Safety & Efficiency: What Automation Means to Workers Right Now
Despite all the jobs destroying rhetoric, automation is actually helping workers stay safe and efficient during the pandemic. Automation is, at its core, about removing human beings from work processes. This creates efficiencies in normal circumstances. But with COVID-19, this erasure of human touch points also improves safety.
Automation can spare workers, especially frontliners such as grocery store staff, nurses, hospital secretaries, police officers, from additional human contact. Automatic checkouts, medical imaging based on machine learning, automated intake forms, and AI-based identity detection can all limit human contact and prevent the virus from spreading.
But even off the frontline, automation can help regular businesses return to work with proper safety precautions. Consider manufacturing. In order to maintain social distancing, some manufacturing businesses will employ collaborative robots (cobots) as part of the assembly line. By working side-by-side with humans, cobots can pick, sort, and replenish materials without fear of carrying the virus. Businesses that must operate at 25% – 50% capacity can use cobots to get up and running while also ensuring safety.
The efficiencies generated by automation also take on new significance during COVID. Imagine a doctor, stuck in her office doing insurance forms. An automated computer vision program could scan this paperwork, extract the data, and generate complete insurance files. This frees the doctor to do what she’s best at: treating patients. Automation can also reduce costly human errors. For instance, automation of control systems in hospitals can reduce interpretative medical errors in overpacked hospitals.

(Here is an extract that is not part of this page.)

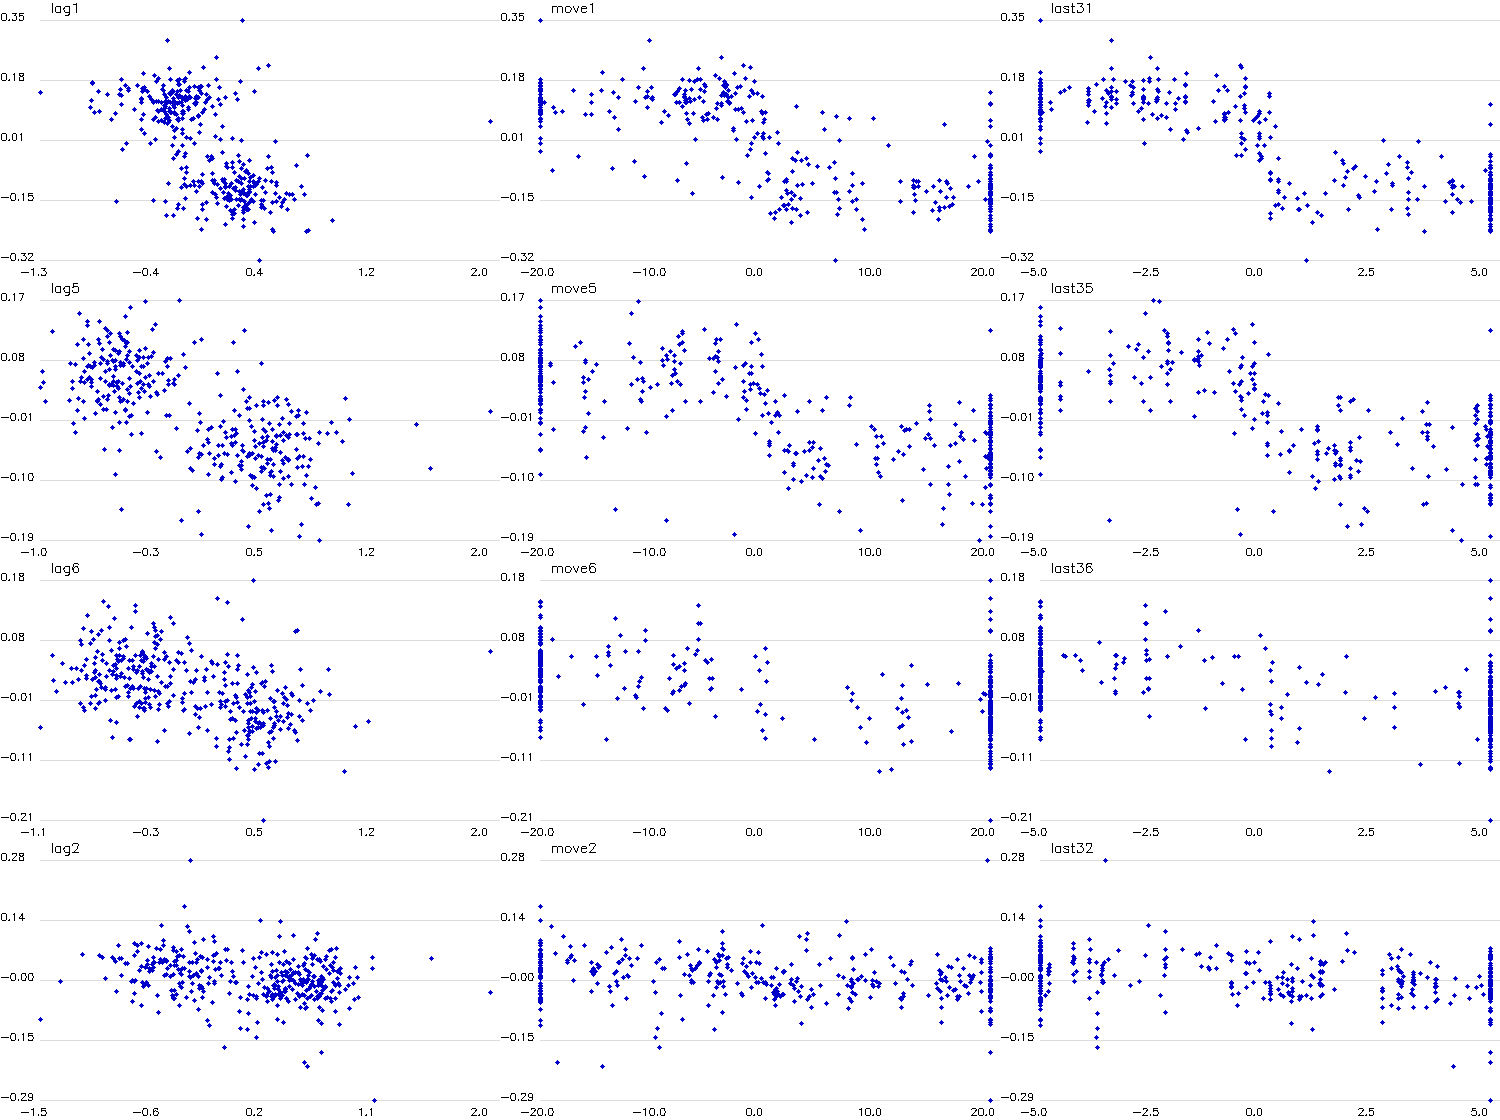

Forget the jobs-killing robot rhetoric for a second. These are some key examples of how automation is currently impacting workers during the pandemic.
Nobody Can Look Into the Future. But We Can See What Automation Means in the Here and Now
The jury is still out on what the future holds for jobs and automation. There are those who think jobs will be created, those who think jobs will change, and those who think jobs will disappear, or some combination thereof. Now add in a huge variable like the pandemic, and there’s even less certainty about the outcome.
Some studies are proclaiming that millions of jobs are “at risk” for automation due to the pandemic. And while it’s true that many jobs have “exposure” to elimination, one of the big impacts automation has had during the pandemic is making roles safer and more effective. Only time will tell if disruption from automation during the pandemic is significant. But it’s by no means a guarantee.